The 500E is an ageing Benz with rather a lot of the things that the advanced/crazed/obscurantist car nut tends to fall for. It isn’t what it seems to be, for a start, unless you assume that all Stuttgart taxis are capable of a 6.3 second sprint to 60mph.
And identifying it is a challenge best satisfied either by asking the owner of every W124 saloon you see (tedious, difficult and an activity that might lead to prosecution) or by staring unhealthily hard at its wheelarches. If they’re subtly flared and house 255/50 16in tyres then you could be looking at a Mercedes-Benz 500E. It’s also absurdly fast, though not quite so impressive in these days of AMG Mercedes with earth-mover torque.

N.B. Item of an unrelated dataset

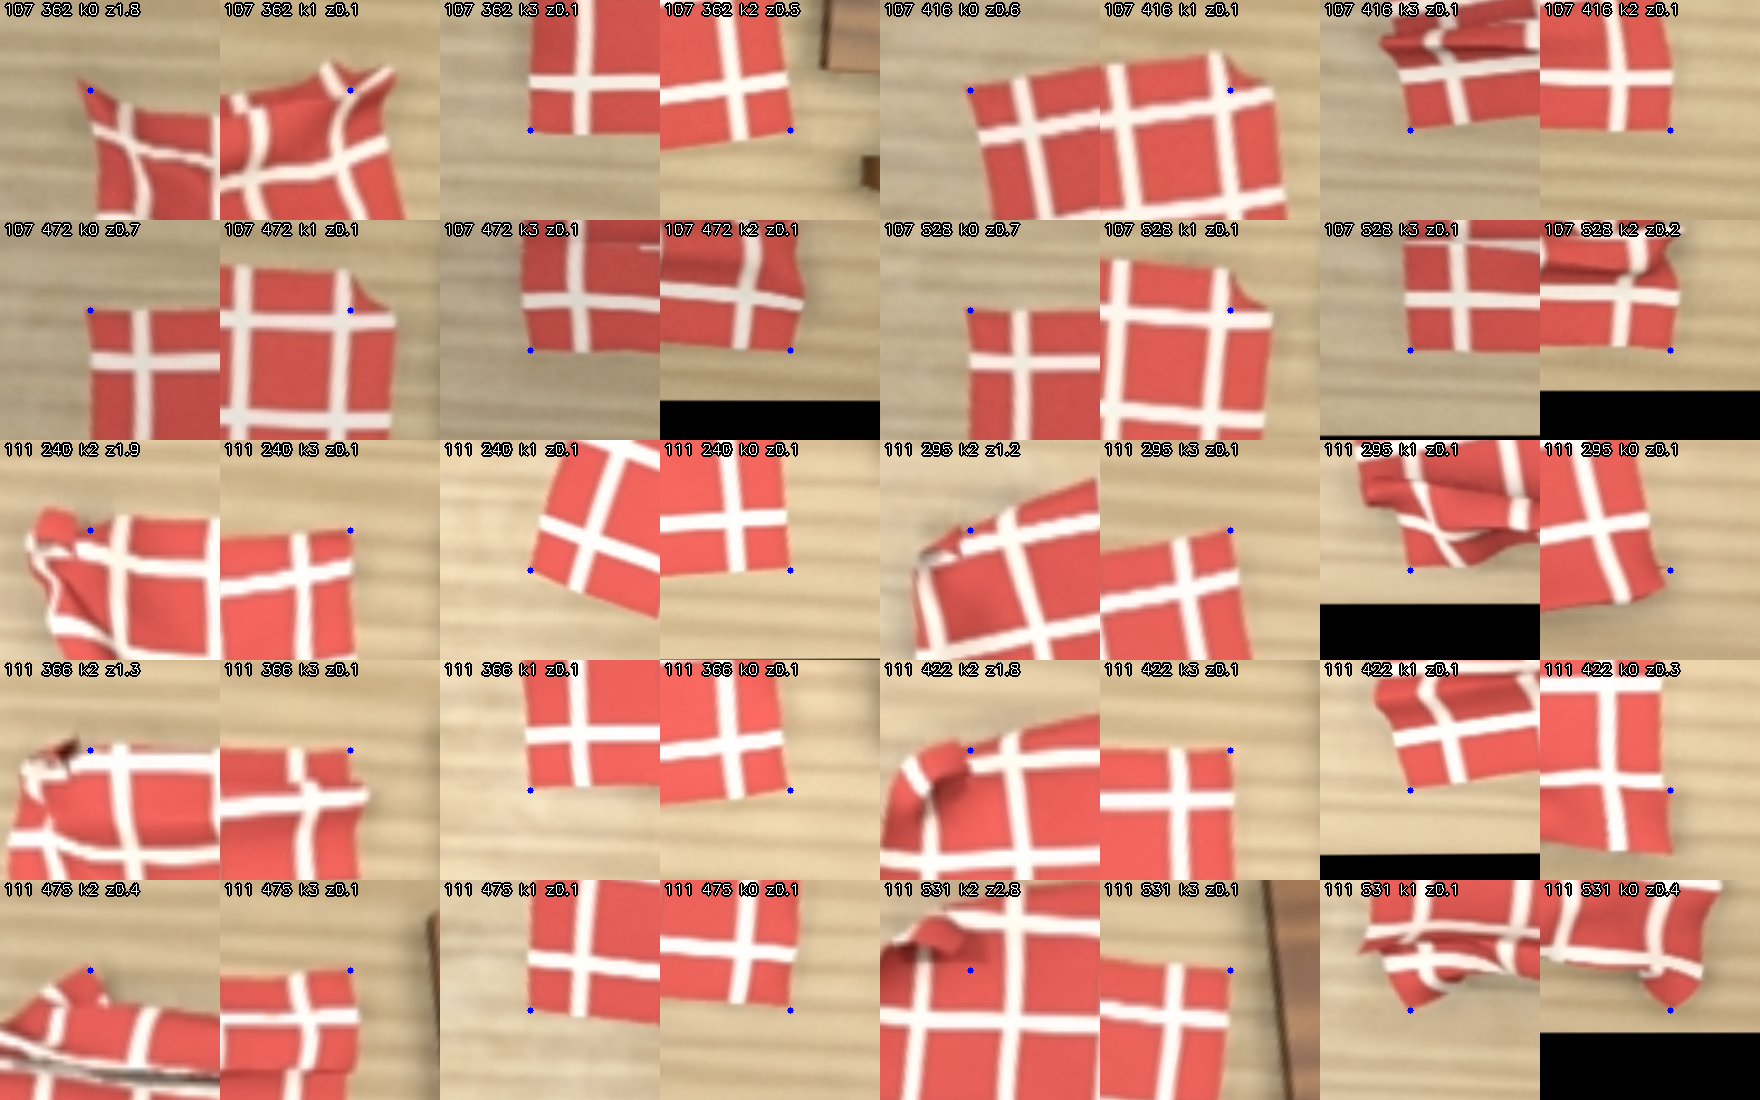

And it’s rare. Only 7200 or so were built between 1992-94, 1528 of them to America, and only a few made it to the UK because it was searingly expensive and left-hand drive only; figures suggest there are around 60 on UK roads today. But all this was enough to produce knowing nods among people like us. Who would also enjoy the fact that the 500E was part-built by Porsche using assembly methods that would have had Toyota production types giggling in bafflement.
Made by Stuttgart
The cars were part-built by Mercedes before being carted to Porsche, where the 5-litre V8 motor was installed together with modified suspension and an upgraded interior. The process took 18 days - one reason why the 500E was so darned expensive. Besides a 326bhp V8 you got lowered, self-levelling suspension, upgraded brakes, Recaro front seats and more wood, the full length centre console turning the Benz into a four-seater, eliminating any role it might have had as a steroidal taxi.
Inside & out
Heavily puckered leather door inserts – they looked like they’d been artfully arranged by a department store fabrics department – completed this modest interior make-over, to produce a very Germanic product. And one in which efforts to exploit the E’s scope for entertainment were limited. Why? Because the ASR traction control was far too effective at stifling the gyratory potential of 354lb ft of torque travelling unabated to the back axle.
But there were solutions, I discovered, during a long, rain-soaked trip in 500E. One was to fling the car at bends with sufficient momentum that the ASR couldn’t cope, producing the desired slither, and the other more sensible strategy was to have an on/off switch added by a tuner.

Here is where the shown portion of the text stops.